The well-known term lattice has been deliberately avoided in favor of the more abstract term tone-network to define our general note-based graphs. In fact, all lattices are tone-networks as we defined them (in particular, the vertex-transitive ones) but not all tone-networks are, or can be seen as, lattices. The term chord-network followed accordingly.
- 2.
A definition of the Generalized Interval System equivalent to the one given in [15].
- 3.
Although a GIS in its original formulation admits more general musical elements in its set, a tone-network defined as such admits only Generalized Interval Systems so that P is a set of pitches, pitch classes or similar one-note musical elements (such as for example scale degrees). This allows us to build a framework in which certain graphs obtained from tone-networks always represent chords or general n-note musical elements (such as for example a collection of scale degrees).
- 4.
Proper directed Cayley graphs are also known as Cayley graphs. The definition we present of undirected Cayley graphs is the one offered in [7].
- 5.
Note that the complement of a \((P,I,\varphi )\)-proper tone-network is not always \((P,I,\varphi )\)-unproper!.
- 6.
This paper is limited to n-iterated line graphs with \(n<3\), but it is possible to extend the results and study the cases for \(n\ge 3\).
- 7.
A chord can be redundantly presented in case it is a limited transposition one.
- 8.
\(L^2(T(Q,H))\) represents paths of length two on T(Q, H), while \(\varDelta (T(Q,H))\) represents 3-cycles on T(Q, H). It means that the former admits all the trichords in all the possible inversions that can be built on T(Q, H). In fact, it could be that some inversions are not possible because of missing edges/intervals. The latter consider only the trichords that admit all the inversions. As a matter of fact a vertex in \(\varDelta (T(Q,H))\) represents all of them.
- 9.
A representation introduced by Douthett and Steinbach in [6].
- 10.
Cf. [1].
- 11.
Note that Dirac’s theorem is a corollary of Ore’s.

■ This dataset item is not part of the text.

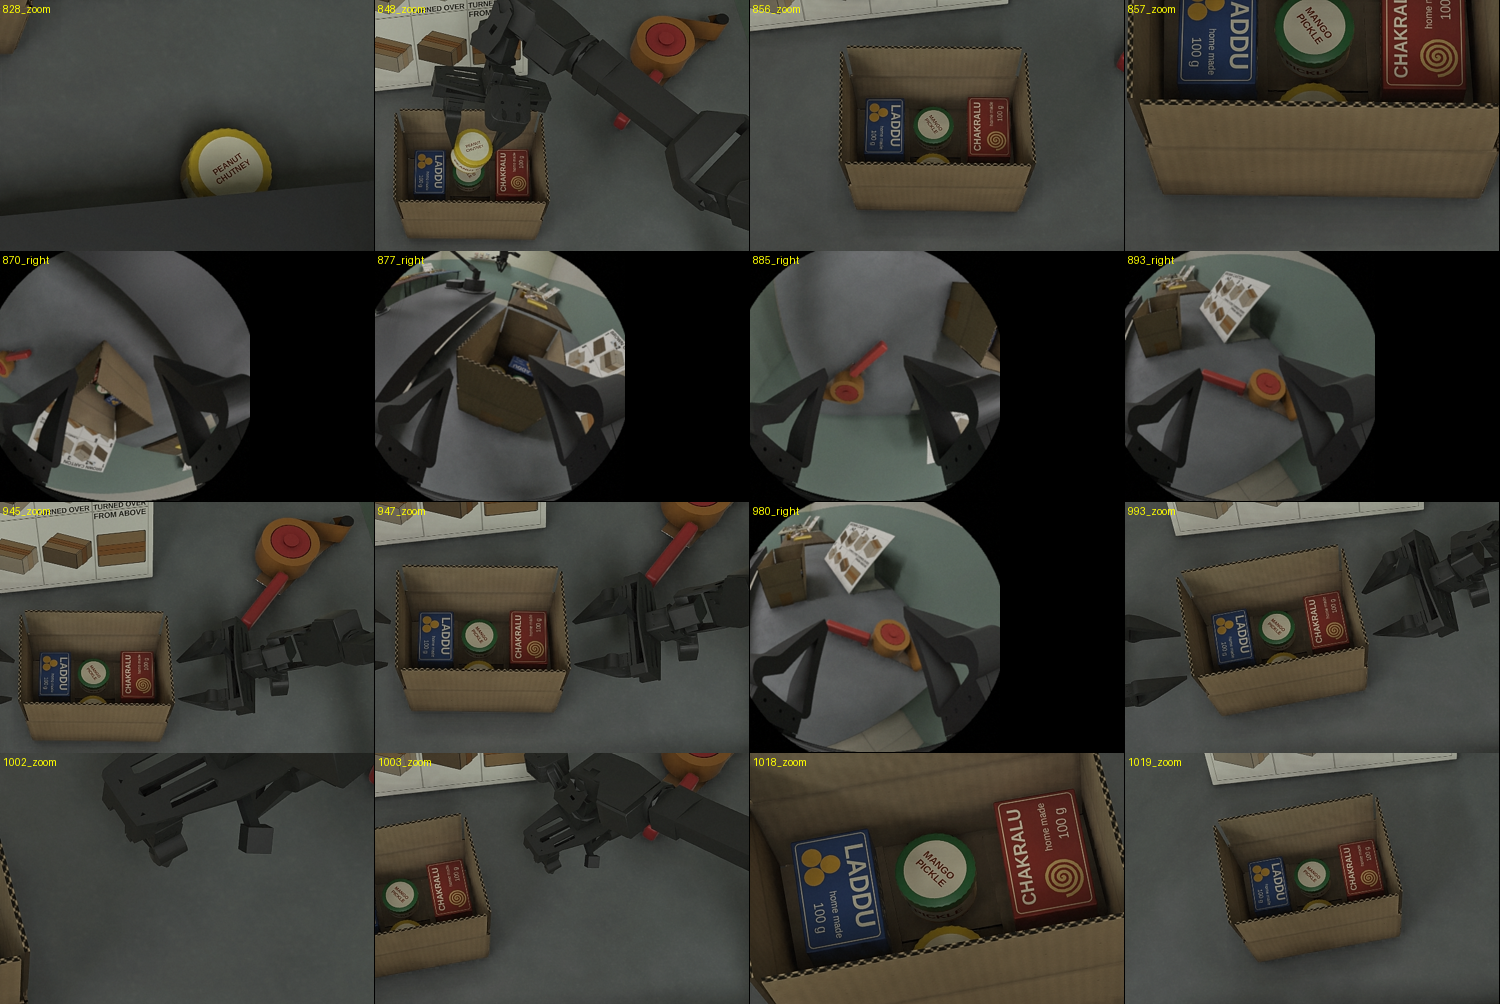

In 1976 Bondy and Chvátal’s proved a more general result of which Dirac’s and Ore’s theorem are both corollaries.
- 12.
Lewin did not require the group of a GIS to be abelian [15], but we think that commutativity is a strong requirement for the intuitiveness and consistency of a group of interval. Nevertheless, the result of Proposition 10 seems to apply also to the general case: excluding \(K_2\) all the known non-Hamiltonian vertex transitive graphs are not Cayley graphs and this leads to the conjecture that all Cayley graphs are Hamiltonian [12].
- 13.
This can be obviously done also in an arbitrary n-tone system.
- 14.
The software employed by the Authors is Groups and Graph version 3.6 by William Kocay.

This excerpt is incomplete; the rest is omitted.